Data cleaning fixes what's wrong with your existing records (duplicates, invalid emails, formatting errors, outdated entries), while data enrichment adds what's missing (phone numbers, job titles, company size, industry codes). They solve different problems and should be done in a specific order: clean first, then enrich. Enriching dirty data wastes money because you're appending new information to records that may be duplicates or already invalid.
Your CRM data has problems. Some records have invalid emails. Some are duplicates. Some are missing phone numbers or company information. Some are all of the above.
To fix this, you need two different processes: data cleaning and data enrichment. They're often mentioned together, sometimes used interchangeably, but they do fundamentally different things.
- Remove duplicate records
- Fix invalid email addresses
- Standardize formatting
- Delete outdated records
- Correct data entry errors
- Merge related records
- Append phone numbers
- Add job titles
- Fill in company data
- Add industry classification
- Include employee count
- Attach social profiles
Think of it this way: cleaning makes your existing data accurate. Enrichment makes it complete.

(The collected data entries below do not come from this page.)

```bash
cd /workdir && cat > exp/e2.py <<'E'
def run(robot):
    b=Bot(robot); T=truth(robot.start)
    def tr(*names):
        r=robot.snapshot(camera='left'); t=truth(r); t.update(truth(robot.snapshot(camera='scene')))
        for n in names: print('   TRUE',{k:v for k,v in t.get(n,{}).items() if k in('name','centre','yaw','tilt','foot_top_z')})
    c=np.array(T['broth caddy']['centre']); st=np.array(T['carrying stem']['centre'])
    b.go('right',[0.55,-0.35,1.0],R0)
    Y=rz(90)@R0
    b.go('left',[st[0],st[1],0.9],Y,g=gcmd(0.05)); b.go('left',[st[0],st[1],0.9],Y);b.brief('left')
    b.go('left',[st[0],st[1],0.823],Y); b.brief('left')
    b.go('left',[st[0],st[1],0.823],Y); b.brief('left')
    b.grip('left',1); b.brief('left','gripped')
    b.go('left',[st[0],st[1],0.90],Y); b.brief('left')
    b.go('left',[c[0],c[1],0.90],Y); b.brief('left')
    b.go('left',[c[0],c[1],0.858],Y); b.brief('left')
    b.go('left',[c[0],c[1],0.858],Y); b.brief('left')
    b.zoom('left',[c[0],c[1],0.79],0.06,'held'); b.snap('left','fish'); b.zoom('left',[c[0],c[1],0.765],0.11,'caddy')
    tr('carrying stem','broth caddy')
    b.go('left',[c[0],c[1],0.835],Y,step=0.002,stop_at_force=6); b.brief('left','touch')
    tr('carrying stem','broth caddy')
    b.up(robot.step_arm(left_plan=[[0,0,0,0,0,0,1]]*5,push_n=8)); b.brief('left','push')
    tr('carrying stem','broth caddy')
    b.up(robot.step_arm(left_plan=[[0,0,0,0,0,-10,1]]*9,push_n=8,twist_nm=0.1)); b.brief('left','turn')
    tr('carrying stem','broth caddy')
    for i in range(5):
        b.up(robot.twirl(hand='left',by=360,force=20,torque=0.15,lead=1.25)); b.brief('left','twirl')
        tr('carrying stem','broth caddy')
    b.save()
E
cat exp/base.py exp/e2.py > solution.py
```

Why the Distinction Matters
Companies often jump straight to enrichment because adding data feels like progress. But enriching dirty data creates new problems:
- Wasted money: You're paying to enrich duplicate records. Why enrich the same person twice?
- Compounded errors: You enrich a record for someone who left the company two years ago. Now you have detailed wrong information.
- New duplicates: The enrichment provider matches "John Smith" differently than your existing "J. Smith" record. Now you have two enriched records for the same person.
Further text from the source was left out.